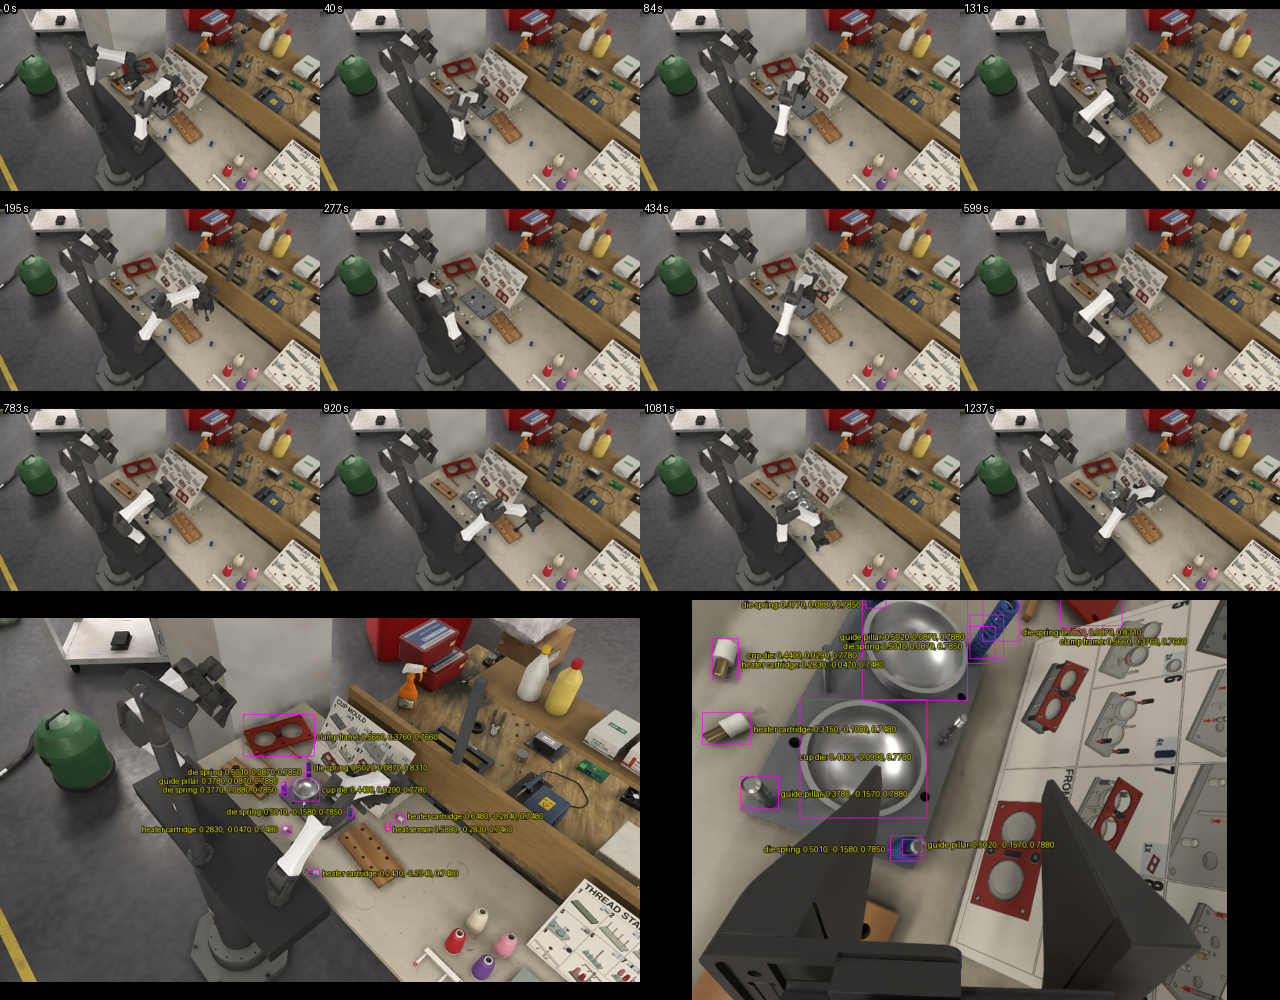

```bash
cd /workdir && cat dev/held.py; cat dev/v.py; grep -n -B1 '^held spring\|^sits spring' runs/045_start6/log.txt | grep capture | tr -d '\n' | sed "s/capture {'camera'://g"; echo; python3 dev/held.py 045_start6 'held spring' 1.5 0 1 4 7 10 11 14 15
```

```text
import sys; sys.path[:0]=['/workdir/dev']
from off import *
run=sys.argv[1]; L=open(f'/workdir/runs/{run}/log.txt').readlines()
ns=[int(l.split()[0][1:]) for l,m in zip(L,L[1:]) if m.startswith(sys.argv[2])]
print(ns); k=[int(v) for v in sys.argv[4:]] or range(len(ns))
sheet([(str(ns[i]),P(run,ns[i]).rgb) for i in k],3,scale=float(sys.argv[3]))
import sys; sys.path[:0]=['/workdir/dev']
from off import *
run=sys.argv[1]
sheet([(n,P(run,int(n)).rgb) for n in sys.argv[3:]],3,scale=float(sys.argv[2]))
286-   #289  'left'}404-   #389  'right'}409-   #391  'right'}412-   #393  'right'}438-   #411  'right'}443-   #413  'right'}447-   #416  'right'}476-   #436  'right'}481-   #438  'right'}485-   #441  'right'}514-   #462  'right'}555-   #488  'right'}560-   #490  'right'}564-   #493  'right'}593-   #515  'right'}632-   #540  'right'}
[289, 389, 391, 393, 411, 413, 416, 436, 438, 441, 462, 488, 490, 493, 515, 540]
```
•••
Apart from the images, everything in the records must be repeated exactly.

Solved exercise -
```bash
cd /workdir && cat dev/held.py; cat dev/v.py; grep -n -B1 '^held spring\|^sits spring' runs/045_start6/log.txt | grep capture | tr -d '\n' | sed "s/capture {'camera'://g"; echo; python3 dev/held.py 045_start6 'held spring' 1.5 0 1 4 7 10 11 14 15
```

```text
import sys; sys.path[:0]=['/workdir/dev']
from off import *
run=sys.argv[1]; L=open(f'/workdir/runs/{run}/log.txt').readlines()
ns=[int(l.split()[0][1:]) for l,m in zip(L,L[1:]) if m.startswith(sys.argv[2])]
print(ns); k=[int(v) for v in sys.argv[4:]] or range(len(ns))
sheet([(str(ns[i]),P(run,ns[i]).rgb) for i in k],3,scale=float(sys.argv[3]))
import sys; sys.path[:0]=['/workdir/dev']
from off import *
run=sys.argv[1]
sheet([(n,P(run,int(n)).rgb) for n in sys.argv[3:]],3,scale=float(sys.argv[2]))
286-   #289  'left'}404-   #389  'right'}409-   #391  'right'}412-   #393  'right'}438-   #411  'right'}443-   #413  'right'}447-   #416  'right'}476-   #436  'right'}481-   #438  'right'}485-   #441  'right'}514-   #462  'right'}555-   #488  'right'}560-   #490  'right'}564-   #493  'right'}593-   #515  'right'}632-   #540  'right'}
[289, 389, 391, 393, 411, 413, 416, 436, 438, 441, 462, 488, 490, 493, 515, 540]
```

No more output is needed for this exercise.